Anthony D. Romero, ACLU Executive Director

Many polls suggest if the presidential election were held today, Donald Trump could return to the White House. Fears of irreparable threats to our democracy and freedoms are neither abstract nor hyperbolic.

We must believe Trump when he reveals his authoritarian plans for a second term and take these threats seriously. He has made clear he intends to deploy the military to crush protests; activate state national guards to deport millions of immigrants; build on his legacy of gutting reproductive freedoms by implementing a nationwide abortion ban; create a police state in which anyone who he views as an “enemy” is surveilled and our law enforcement are further empowered to use lethal force; and undermine the integrity of our elections.

Terrifying as these threats are, despair and resignation are not a strategy. We and our allies are prepared to fight back, informed by our experiences in his first term.


A Nimble Legal Strategy to Combat Every New Threat and Prevent Harm

ACLU attorney speaking in front of the Supreme Court.

ACLU Legal Director David Cole speaking in front of the Supreme Court building. The ACLU filed 434 legal actions against the Trump administration during his presidential term.

Molly Kaplan/ACLU

The ACLU filed 434 legal actions against the Trump administration, and hundreds of other lawsuits were filed by sister organizations, state attorneys general and even private citizens.

We turned to the courts during Trump’s first week in office when we, with the International Refugee Assistance Project and other partners, filed the first lawsuit challenging Trump’s Muslim ban. We got our first win the day after Trump’s executive order was signed. As the administration pivoted to “perfect” its unconstitutional ban, we fought every subsequent version. Along with our allies, we defeated the first two iterations of the ban, and ramped up pressure for President Biden to revoke the third and final ban on day one of his presidency.

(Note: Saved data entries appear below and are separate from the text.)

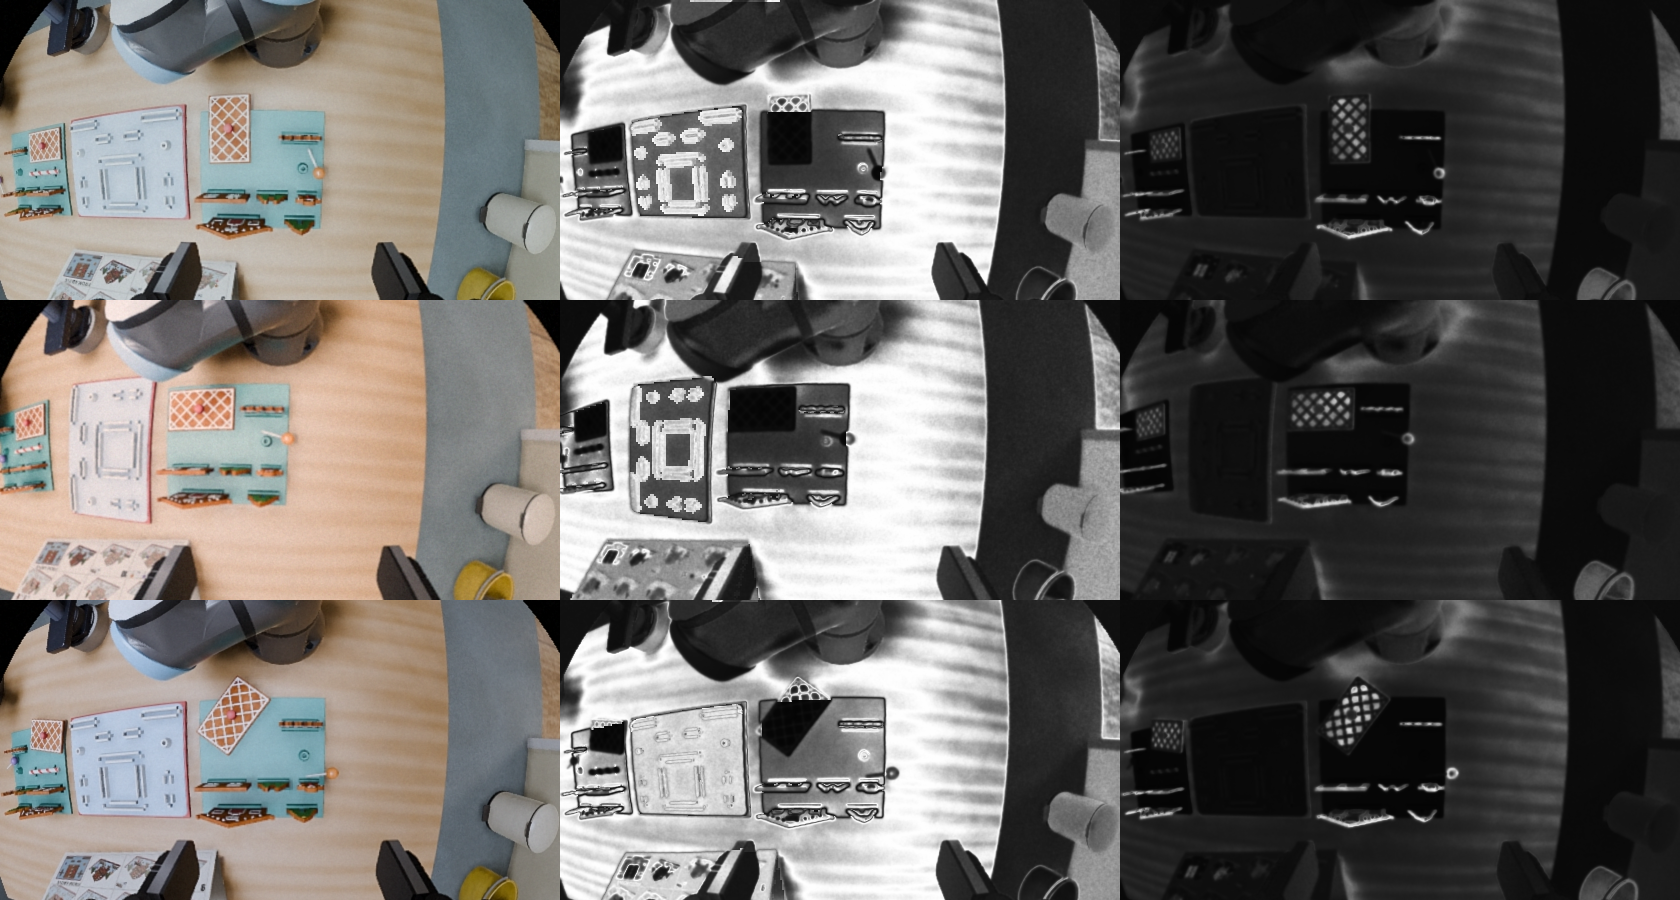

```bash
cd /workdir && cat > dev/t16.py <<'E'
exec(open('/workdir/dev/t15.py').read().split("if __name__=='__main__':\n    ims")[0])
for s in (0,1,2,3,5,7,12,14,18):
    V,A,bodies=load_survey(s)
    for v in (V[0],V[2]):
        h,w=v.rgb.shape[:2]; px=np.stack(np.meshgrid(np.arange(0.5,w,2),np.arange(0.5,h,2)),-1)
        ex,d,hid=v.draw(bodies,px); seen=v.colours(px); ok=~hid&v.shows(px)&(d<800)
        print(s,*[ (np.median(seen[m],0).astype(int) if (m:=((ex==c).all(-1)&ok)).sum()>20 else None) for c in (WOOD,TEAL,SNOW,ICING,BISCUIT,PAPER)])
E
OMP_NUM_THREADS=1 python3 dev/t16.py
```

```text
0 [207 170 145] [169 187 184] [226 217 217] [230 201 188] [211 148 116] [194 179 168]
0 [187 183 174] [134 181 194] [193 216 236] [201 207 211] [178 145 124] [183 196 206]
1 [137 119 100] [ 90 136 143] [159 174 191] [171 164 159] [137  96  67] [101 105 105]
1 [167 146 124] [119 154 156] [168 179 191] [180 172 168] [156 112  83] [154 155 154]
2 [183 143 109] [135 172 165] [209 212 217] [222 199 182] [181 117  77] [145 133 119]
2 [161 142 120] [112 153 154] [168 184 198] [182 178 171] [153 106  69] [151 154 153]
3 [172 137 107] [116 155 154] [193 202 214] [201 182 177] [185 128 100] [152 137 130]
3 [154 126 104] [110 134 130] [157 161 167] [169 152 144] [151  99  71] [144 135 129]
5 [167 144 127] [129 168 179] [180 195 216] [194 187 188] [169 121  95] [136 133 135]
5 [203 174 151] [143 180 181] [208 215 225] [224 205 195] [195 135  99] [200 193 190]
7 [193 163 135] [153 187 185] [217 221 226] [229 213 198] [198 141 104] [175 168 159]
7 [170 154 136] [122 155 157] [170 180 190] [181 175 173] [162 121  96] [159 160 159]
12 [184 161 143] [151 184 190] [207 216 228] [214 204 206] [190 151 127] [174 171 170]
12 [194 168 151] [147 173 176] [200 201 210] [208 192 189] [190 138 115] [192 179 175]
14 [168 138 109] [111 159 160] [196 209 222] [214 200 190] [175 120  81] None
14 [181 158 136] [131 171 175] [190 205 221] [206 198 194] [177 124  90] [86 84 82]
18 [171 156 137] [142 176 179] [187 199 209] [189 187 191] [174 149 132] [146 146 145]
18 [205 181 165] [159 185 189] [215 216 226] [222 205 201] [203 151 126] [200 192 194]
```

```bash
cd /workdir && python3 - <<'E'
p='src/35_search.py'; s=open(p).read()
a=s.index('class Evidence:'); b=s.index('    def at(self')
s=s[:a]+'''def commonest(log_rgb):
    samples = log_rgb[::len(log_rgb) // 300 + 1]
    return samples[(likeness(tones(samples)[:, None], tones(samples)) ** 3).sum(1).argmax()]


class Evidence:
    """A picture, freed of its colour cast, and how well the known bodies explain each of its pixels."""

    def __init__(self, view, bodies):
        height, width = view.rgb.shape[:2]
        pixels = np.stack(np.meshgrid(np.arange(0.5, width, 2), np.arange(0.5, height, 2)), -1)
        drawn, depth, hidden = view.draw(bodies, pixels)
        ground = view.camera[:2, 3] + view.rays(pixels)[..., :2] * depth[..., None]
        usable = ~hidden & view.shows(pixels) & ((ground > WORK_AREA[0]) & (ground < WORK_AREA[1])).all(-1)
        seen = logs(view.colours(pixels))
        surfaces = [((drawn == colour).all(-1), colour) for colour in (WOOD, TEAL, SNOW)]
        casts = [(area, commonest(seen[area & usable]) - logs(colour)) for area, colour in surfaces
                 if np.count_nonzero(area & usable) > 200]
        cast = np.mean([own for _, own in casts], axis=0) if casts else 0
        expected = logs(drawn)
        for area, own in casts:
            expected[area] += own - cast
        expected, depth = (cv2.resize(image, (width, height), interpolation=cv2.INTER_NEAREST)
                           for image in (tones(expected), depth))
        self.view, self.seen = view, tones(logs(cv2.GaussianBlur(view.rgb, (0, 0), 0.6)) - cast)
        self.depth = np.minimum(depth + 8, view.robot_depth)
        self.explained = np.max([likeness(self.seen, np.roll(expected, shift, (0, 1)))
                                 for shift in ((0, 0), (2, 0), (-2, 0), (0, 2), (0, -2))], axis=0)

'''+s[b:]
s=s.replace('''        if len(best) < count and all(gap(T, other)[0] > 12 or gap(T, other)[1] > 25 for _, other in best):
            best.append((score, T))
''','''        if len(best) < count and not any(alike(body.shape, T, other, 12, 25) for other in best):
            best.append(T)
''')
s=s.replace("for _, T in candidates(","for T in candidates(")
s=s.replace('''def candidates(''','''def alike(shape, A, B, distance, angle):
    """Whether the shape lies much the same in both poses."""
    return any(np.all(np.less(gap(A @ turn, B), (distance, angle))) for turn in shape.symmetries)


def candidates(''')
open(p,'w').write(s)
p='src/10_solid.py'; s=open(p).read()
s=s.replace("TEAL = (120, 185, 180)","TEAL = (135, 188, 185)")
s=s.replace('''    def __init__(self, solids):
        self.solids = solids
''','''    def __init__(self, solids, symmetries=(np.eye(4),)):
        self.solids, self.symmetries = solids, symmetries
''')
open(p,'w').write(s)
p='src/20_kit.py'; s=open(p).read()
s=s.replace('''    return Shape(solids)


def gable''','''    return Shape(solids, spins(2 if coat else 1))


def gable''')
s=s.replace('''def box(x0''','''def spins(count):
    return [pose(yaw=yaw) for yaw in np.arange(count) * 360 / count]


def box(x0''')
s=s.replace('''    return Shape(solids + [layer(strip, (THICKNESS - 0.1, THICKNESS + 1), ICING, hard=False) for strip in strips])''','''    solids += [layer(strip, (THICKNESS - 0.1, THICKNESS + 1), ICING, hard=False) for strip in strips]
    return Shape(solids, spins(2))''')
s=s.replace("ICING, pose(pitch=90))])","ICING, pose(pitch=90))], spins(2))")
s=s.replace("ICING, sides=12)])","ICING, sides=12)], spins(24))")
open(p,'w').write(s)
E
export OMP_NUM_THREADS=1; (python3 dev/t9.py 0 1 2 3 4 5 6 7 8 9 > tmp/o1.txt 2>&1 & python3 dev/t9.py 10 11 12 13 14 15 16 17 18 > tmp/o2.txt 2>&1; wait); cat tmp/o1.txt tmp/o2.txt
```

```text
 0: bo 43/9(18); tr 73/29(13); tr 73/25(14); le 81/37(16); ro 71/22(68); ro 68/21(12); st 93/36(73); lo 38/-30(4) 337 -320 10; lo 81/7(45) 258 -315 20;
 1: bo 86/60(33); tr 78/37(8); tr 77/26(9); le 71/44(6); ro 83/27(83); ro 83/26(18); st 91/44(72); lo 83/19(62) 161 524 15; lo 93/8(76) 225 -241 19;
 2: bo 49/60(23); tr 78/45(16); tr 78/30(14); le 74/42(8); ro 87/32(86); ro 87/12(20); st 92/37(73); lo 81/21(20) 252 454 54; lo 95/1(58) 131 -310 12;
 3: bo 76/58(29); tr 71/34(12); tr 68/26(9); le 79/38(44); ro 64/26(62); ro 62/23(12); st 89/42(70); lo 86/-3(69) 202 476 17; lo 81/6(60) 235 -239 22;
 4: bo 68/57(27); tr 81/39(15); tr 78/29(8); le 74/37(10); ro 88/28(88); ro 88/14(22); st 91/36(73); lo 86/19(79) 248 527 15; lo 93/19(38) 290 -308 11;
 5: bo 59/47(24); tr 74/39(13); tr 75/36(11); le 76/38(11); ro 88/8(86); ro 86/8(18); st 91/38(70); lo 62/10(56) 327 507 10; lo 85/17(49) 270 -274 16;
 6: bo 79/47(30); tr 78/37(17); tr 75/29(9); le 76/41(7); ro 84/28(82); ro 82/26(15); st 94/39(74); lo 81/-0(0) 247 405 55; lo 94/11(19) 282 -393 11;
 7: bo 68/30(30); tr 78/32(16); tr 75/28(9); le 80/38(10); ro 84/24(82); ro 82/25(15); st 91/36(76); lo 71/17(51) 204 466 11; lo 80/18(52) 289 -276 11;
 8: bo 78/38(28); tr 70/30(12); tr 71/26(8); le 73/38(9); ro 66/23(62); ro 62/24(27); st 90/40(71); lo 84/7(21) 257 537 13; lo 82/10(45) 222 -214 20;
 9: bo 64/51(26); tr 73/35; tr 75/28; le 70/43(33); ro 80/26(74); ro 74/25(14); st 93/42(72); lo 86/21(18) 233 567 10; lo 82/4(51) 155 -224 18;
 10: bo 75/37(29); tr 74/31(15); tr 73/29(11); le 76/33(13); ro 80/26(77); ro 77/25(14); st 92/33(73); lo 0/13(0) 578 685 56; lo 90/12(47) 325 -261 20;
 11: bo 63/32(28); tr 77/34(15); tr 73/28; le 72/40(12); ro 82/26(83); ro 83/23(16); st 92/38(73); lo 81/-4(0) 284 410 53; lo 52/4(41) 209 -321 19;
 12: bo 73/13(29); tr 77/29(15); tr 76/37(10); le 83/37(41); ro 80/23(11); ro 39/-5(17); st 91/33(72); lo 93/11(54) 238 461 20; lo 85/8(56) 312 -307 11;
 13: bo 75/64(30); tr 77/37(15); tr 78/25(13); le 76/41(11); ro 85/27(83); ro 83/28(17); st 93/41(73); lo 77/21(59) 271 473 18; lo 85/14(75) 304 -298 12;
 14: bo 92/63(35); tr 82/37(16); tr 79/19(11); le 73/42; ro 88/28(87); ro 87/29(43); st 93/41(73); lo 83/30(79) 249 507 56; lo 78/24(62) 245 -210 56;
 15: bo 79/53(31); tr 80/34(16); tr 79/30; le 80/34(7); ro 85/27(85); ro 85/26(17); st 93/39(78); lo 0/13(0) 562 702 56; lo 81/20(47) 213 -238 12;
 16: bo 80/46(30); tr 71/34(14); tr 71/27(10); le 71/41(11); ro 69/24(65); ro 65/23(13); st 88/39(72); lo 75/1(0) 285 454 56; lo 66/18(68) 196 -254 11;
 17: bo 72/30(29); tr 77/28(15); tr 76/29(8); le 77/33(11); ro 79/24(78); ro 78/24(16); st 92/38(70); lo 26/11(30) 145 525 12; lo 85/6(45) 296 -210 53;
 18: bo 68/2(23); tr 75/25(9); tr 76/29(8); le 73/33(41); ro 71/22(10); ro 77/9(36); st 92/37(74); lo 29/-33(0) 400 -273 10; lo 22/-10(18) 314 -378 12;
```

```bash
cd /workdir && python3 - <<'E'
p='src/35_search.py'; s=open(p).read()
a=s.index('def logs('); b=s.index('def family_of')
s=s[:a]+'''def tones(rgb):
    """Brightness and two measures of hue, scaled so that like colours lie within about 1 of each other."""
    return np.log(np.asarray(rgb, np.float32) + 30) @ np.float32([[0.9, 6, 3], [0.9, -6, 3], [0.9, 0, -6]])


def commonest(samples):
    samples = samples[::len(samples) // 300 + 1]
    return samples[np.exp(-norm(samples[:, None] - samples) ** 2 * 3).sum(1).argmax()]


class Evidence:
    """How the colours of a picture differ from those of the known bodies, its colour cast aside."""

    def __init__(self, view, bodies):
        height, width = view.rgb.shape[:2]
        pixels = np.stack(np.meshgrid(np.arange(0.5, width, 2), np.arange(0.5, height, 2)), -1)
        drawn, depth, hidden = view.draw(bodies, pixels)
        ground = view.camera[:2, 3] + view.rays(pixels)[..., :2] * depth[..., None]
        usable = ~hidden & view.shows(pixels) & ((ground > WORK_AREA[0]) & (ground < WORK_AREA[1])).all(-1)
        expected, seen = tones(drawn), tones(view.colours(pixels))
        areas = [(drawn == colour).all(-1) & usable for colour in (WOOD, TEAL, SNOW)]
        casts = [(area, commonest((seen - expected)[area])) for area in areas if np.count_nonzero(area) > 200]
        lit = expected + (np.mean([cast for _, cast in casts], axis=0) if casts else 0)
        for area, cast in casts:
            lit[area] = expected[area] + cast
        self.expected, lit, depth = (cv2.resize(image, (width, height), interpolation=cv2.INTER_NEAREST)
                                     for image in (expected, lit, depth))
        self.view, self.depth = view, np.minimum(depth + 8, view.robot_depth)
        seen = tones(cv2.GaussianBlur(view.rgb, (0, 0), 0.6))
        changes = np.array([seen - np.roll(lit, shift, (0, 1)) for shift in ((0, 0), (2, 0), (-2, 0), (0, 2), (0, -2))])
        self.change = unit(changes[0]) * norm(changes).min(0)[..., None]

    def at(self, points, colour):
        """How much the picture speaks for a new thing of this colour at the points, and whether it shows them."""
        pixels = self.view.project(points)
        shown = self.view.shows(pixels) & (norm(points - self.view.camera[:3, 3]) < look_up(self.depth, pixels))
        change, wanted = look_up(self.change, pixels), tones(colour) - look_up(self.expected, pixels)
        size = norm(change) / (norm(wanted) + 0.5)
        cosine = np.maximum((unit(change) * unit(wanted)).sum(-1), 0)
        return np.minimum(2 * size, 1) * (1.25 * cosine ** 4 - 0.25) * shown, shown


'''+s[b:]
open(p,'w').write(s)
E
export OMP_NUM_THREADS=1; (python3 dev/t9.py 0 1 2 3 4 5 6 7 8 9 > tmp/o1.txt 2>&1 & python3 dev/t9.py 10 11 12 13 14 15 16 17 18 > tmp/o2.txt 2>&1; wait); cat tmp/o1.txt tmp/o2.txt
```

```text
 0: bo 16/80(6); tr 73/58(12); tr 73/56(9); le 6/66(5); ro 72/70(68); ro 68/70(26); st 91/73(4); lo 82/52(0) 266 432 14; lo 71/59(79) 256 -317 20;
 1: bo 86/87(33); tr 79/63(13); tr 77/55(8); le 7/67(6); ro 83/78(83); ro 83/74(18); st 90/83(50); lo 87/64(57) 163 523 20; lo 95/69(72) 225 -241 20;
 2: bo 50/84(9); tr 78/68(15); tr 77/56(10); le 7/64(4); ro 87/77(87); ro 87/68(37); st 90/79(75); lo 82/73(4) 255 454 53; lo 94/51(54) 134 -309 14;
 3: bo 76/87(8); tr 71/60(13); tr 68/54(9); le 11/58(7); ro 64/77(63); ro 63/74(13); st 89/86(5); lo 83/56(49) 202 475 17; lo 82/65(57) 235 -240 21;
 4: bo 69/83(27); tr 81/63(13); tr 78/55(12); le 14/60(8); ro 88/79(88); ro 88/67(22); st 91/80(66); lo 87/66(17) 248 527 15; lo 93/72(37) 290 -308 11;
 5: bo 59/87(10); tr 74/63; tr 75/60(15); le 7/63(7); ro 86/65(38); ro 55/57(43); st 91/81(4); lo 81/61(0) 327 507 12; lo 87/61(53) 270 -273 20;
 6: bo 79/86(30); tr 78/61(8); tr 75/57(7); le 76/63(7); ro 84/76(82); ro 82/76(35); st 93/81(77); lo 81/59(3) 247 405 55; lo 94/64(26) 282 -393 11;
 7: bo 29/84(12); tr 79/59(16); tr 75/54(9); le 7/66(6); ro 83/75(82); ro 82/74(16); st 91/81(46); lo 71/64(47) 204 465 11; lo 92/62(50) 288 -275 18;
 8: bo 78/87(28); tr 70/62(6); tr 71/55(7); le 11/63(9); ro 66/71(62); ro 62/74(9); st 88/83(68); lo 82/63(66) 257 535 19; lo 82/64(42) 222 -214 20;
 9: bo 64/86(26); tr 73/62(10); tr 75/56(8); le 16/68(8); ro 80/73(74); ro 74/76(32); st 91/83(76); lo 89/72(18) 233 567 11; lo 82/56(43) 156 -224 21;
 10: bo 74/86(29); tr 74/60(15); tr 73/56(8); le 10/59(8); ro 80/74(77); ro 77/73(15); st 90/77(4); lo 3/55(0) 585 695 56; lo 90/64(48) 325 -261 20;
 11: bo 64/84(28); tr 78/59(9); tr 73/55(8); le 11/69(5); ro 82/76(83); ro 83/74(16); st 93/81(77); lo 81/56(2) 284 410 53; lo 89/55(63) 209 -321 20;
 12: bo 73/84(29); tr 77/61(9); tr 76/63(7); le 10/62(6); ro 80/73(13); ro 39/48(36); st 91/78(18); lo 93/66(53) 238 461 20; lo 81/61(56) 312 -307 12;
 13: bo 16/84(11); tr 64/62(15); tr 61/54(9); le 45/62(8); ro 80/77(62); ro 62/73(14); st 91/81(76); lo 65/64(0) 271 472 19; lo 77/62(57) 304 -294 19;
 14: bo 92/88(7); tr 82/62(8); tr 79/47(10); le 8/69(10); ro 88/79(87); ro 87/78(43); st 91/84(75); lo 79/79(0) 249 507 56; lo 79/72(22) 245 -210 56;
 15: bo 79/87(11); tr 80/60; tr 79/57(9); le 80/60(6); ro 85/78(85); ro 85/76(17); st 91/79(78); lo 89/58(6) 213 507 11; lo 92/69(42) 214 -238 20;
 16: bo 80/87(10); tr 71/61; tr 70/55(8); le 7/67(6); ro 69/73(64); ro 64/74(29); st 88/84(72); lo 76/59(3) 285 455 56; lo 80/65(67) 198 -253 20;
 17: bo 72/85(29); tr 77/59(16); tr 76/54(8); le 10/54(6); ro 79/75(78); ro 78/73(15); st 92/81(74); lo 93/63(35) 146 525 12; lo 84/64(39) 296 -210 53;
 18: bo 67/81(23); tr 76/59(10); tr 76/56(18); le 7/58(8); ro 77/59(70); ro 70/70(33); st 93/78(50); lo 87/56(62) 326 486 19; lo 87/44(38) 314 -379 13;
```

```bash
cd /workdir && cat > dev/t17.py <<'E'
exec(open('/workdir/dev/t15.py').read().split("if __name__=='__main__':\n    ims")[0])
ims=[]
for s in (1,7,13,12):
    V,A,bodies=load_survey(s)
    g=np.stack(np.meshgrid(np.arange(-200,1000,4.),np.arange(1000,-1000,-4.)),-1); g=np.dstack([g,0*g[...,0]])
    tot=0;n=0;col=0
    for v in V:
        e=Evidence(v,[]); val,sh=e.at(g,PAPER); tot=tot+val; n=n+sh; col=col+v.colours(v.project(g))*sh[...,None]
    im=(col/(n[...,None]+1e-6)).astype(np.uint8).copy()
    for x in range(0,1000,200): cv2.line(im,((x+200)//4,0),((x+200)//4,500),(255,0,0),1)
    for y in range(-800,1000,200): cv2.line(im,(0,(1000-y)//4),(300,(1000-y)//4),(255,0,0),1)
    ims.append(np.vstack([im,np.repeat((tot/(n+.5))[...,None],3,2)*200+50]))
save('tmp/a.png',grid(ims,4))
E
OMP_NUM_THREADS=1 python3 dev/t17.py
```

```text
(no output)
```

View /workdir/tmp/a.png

We employed a similar strategy when the administration started forcibly separating families at the southern border. Initially, we only wanted to reunite one mother and her daughter, but subsequently learned that the government had codified this horrific practice into standard policy. We quickly expanded our suit and did everything possible to have the full extent of this tragedy revealed to the public. We, Kids in Need of Defense, the Women’s Refugee Commission and Justice in Motion mobilized thousands of people to march in opposition. Under significant, sustained public and legal pressure, the administration finally reversed their family separation policy, with our lawsuit helping reunite approximately 3,200 families.

Litigation remains a powerful tool even in the face of Trump’s 245 judicial appointments. Much to his chagrin, many of his appointees proved willing to buck his agenda as Trump-appointed judges stood up nearly en masse for the rule of law and civil liberties in response to attempts to overturn the 2020 election results. Trump appointees also ruled against the administration’s anti-immigrant policies around Title 42 and the third-country transit ban.


Organizing Communities in the Streets

ACLU Supporters carrying signs with the ACLU logo reading" We The People."

Protestors rally in support of trans rights at the Indiana Statehouse.

AJ Mast/ACLU

Should Trump return to the White House, advocacy organizations will need to come together like never before. No single organization will be able to stop the power of the federal government at Trump’s disposal. If he unleashes a deportation force to remove 13 million immigrants or deploys the National Guard to crack down on demonstrations, we and our partners will be in court daily challenging these unconstitutional and immoral policies. But that’s not enough.

Even more so than the first, the second resistance will be one of the people, not just lawyers. We will activate our 6.5 million supporters and our 54 affiliates in every state and territory. In partnership with grassroots organizations, labor unions, religious congregations and community leaders, we will exercise our First Amendment rights to mobilize the people in the streets, lobby in their statehouses, and advocate for local leaders to resist. General strikes, economic boycotts, and worker walk-outs will be critical tools to demonstrate that Americans will not sit idly by while a constitutional crisis is perpetrated.


Fighting Back in Congress, State Legislatures, and on the Ballot

Congress in a joint meeting at the Capitol Building.

Congressional members seated for a speech at the US Capitol building.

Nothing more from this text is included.